The corresponding story chronicles how young people have driven a resurgent push for new gun laws. In tweets, meetings and rallies, they have publicly urged elected officials in Washington and Tallahassee, Florida’s state capitol, to enact tougher gun restrictions.

Following the lead of their Florida counterparts, students around the country walked out of their schools to advocate for tougher gun laws. A “March For Our Lives” rally is planned for Saturday in Washington, DC, with similar marches planned across the country over the weekend.

The groundswell of gun control advocacy has already yielded some concrete results.

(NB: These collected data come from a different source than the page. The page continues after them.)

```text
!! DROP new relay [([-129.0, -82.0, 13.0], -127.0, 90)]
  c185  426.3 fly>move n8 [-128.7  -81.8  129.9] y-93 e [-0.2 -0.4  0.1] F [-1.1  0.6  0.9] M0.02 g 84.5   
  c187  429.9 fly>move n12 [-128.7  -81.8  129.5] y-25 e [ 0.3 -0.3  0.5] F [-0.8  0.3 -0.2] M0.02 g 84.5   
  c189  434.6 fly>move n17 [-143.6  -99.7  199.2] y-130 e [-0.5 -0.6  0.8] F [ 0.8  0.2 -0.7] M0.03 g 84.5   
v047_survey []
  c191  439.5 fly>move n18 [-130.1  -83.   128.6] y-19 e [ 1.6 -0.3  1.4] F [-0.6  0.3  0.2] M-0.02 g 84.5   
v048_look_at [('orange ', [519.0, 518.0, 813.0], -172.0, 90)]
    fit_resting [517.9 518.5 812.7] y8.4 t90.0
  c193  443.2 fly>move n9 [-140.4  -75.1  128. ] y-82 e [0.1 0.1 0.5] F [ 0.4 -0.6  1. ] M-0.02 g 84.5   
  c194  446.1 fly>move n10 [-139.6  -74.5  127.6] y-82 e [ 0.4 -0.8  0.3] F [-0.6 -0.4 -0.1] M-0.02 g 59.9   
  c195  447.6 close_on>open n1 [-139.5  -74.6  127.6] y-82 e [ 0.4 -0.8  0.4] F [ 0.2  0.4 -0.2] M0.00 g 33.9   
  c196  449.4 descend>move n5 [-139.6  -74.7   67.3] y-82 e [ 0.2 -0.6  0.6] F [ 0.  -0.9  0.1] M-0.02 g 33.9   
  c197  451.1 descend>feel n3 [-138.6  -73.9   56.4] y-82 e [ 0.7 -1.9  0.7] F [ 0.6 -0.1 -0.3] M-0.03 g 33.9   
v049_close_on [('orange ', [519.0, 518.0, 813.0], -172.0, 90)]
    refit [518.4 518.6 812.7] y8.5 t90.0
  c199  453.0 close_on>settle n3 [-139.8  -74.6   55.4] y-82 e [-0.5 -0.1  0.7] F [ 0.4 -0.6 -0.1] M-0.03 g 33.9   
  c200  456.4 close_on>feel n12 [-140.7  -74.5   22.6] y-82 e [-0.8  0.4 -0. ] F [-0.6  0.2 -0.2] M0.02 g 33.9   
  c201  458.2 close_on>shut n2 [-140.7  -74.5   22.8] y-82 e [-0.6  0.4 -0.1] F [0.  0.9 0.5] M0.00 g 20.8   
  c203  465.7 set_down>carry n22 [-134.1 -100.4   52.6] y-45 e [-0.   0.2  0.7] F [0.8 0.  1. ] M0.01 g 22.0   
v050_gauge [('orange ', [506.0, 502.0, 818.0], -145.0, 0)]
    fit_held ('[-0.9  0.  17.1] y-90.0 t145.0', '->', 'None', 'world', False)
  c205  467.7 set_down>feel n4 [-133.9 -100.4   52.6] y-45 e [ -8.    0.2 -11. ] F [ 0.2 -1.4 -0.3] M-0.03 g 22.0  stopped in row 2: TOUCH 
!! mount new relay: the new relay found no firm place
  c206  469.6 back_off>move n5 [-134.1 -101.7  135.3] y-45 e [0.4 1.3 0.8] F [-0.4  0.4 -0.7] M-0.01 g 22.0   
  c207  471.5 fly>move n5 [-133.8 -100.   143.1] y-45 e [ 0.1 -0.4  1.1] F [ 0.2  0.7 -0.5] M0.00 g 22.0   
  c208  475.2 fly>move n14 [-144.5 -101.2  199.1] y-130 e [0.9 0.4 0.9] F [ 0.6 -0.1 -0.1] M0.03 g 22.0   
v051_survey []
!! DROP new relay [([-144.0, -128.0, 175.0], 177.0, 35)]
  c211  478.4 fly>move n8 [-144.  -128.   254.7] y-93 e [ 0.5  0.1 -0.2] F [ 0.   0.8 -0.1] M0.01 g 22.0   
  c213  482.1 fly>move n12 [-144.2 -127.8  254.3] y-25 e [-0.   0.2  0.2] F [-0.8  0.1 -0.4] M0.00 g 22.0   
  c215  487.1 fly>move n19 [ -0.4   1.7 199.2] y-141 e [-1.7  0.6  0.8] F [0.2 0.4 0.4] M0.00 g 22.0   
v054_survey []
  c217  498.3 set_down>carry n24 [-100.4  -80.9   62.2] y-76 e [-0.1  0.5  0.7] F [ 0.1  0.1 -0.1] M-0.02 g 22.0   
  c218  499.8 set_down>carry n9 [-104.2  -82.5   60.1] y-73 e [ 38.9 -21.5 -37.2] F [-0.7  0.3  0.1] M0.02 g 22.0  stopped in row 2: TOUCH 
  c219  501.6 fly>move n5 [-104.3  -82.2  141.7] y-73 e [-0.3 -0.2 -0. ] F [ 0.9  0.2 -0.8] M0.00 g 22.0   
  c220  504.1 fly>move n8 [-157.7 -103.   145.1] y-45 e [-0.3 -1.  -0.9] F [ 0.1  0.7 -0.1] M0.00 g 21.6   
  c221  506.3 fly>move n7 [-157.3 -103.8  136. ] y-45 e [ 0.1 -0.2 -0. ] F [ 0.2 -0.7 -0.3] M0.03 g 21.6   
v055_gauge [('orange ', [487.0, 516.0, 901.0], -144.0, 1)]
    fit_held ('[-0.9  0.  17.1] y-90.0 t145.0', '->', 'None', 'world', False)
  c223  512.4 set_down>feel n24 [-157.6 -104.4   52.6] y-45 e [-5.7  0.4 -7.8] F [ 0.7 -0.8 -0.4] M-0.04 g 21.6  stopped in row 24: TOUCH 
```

Florida Governor Rick Scott has signed a gun control package, passed by the state’s Republican-controlled legislature, that raises the age for buying all firearms to 21 and allows courts to strip guns from people deemed to pose a threat to themselves or others.

Elected officials in Washington have so far not not followed suit. While Donald Trump initially shocked the political world by seeming to embrace measures that are anathema to the politically powerful National Rifle Association (NRA), he later moderated his stance and said he was in agreement with the NRA.

Donald Trump at school safety meeting: 'take the guns first, go through due process second'

But corporate America has forged ahead, with major retailers like Walmart and Dick’s Sporting Goods announcing they would require all people purchasing guns to be 21.

Adding to that wave, banking and financial services corporation Citi announced this week that it would only partner with companies that require background checks to buy guns, restrict firearms sales to people who are under the age of 21 and do not sell high-capacity magazines or devices known as bump-stocks that enable more rapid firing.

“As a society, we all know that something needs to change. And as a company, we feel we must do our part”, Citi said in a statement.